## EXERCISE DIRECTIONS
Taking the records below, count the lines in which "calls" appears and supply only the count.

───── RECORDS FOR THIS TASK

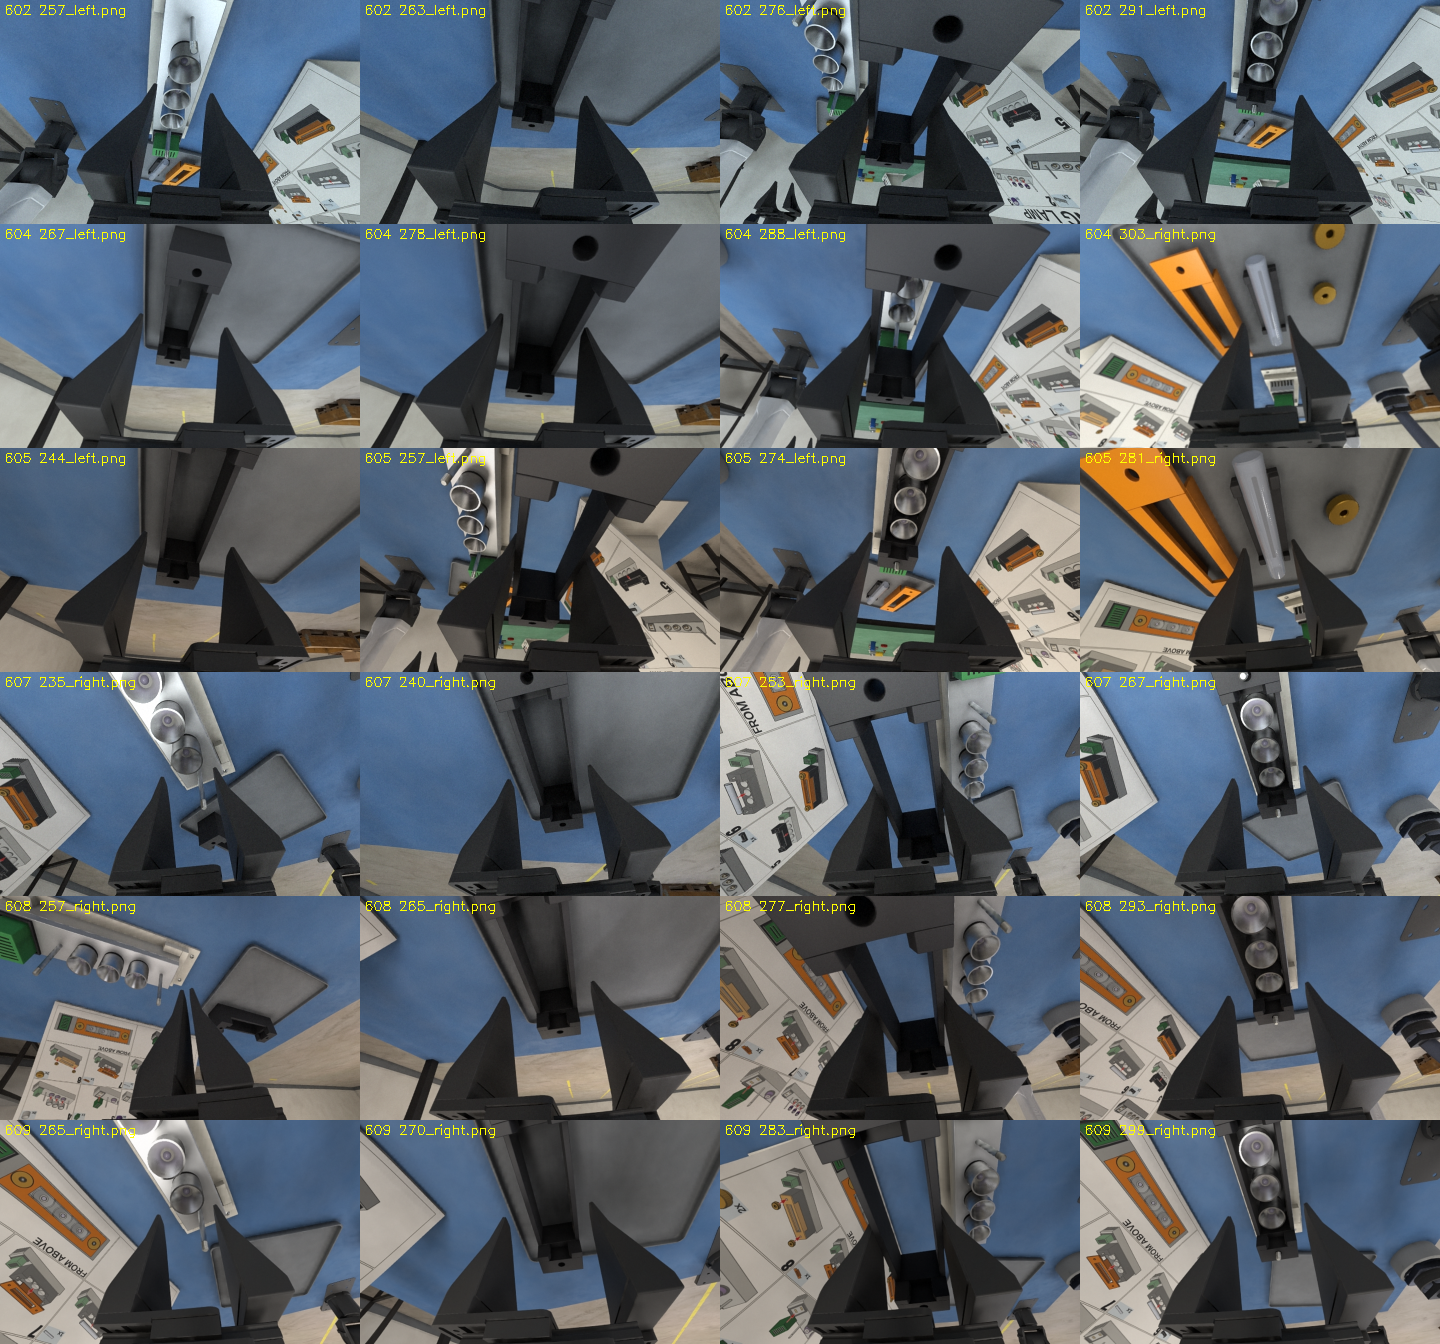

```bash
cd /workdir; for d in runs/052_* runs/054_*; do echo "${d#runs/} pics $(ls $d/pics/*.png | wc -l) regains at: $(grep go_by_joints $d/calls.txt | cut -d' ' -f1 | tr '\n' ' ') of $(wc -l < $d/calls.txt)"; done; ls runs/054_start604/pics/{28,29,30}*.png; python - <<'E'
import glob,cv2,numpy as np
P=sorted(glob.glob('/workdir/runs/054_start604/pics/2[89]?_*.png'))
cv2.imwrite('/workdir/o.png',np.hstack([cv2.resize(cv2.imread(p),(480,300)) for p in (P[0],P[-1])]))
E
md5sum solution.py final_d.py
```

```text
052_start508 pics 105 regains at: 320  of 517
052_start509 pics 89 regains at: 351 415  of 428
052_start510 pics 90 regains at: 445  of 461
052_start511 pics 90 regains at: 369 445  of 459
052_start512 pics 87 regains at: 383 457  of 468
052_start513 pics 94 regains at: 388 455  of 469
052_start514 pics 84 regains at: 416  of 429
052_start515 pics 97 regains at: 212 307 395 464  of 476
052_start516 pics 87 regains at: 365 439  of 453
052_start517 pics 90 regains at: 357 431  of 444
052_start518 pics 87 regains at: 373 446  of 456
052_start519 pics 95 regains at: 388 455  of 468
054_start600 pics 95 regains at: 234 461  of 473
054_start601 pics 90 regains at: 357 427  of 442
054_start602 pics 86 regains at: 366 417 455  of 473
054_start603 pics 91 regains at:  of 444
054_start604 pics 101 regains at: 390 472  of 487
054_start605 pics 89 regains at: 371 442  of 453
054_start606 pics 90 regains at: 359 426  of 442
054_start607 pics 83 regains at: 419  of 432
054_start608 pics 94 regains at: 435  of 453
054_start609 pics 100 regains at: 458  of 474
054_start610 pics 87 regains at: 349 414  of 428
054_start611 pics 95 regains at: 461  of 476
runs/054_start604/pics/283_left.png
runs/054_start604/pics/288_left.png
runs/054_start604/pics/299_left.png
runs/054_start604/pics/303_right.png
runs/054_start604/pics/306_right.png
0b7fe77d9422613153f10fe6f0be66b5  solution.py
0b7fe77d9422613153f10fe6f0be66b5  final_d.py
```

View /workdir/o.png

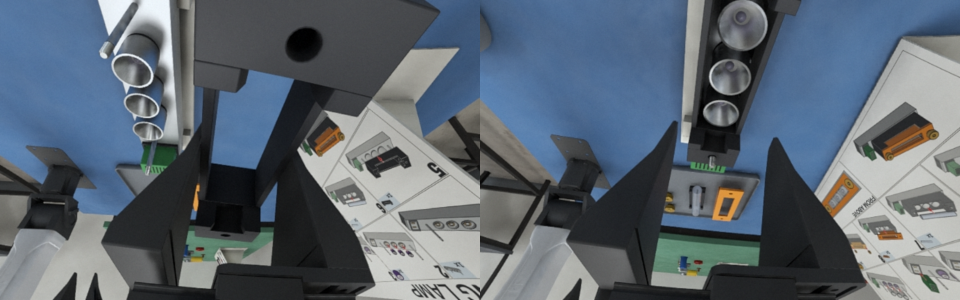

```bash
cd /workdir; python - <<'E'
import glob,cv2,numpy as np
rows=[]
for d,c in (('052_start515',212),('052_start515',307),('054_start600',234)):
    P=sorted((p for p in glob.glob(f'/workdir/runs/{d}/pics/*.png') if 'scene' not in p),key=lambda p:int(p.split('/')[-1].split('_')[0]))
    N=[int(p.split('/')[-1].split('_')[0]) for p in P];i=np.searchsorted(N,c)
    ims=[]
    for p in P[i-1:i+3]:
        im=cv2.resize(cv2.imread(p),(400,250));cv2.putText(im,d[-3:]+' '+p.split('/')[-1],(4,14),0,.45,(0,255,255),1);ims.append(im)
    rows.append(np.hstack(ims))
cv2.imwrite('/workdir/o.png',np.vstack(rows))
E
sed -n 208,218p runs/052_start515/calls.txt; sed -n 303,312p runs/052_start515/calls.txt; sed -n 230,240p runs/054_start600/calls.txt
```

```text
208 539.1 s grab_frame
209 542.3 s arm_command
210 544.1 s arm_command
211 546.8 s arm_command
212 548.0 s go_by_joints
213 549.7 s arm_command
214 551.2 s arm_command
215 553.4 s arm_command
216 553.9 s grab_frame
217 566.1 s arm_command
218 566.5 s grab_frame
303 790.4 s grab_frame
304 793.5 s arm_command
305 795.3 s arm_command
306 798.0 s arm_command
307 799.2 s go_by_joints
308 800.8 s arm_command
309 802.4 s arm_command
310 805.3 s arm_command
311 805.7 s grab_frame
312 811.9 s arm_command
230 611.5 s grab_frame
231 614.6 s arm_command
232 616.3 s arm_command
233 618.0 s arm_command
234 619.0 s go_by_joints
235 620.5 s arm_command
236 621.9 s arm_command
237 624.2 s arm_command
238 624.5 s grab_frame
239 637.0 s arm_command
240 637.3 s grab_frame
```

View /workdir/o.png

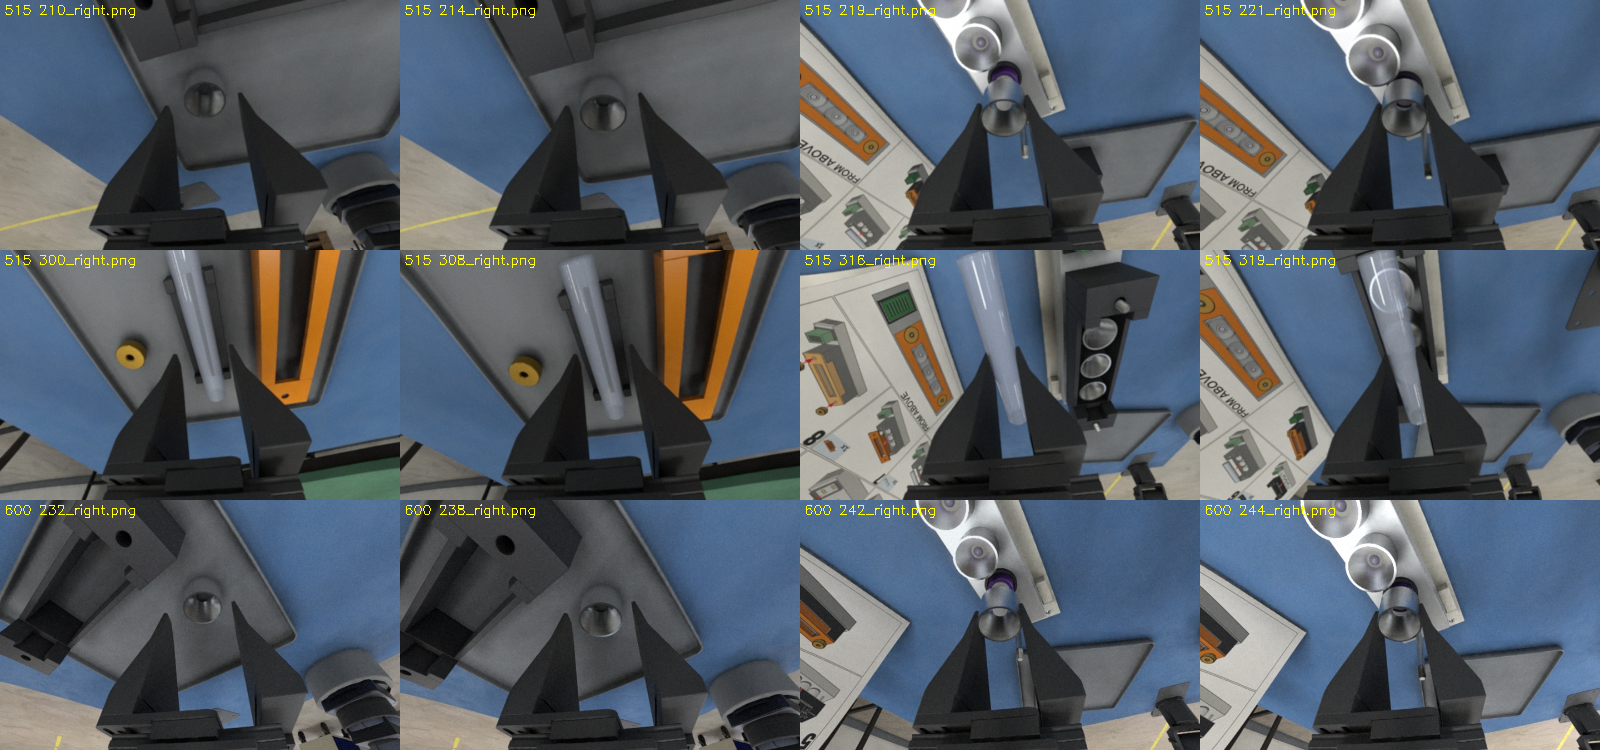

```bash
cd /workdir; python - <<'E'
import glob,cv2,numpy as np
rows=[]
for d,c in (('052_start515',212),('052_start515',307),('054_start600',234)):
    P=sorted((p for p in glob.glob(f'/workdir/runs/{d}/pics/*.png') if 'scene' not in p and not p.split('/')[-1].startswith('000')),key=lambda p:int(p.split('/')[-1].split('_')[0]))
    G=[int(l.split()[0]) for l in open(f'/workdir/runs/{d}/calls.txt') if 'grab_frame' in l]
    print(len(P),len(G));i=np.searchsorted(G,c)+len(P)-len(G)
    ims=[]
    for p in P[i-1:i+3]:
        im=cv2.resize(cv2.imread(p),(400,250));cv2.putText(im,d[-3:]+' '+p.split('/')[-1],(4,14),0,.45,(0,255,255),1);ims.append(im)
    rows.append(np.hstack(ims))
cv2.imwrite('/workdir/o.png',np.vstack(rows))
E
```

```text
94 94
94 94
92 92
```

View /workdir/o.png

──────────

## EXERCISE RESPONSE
3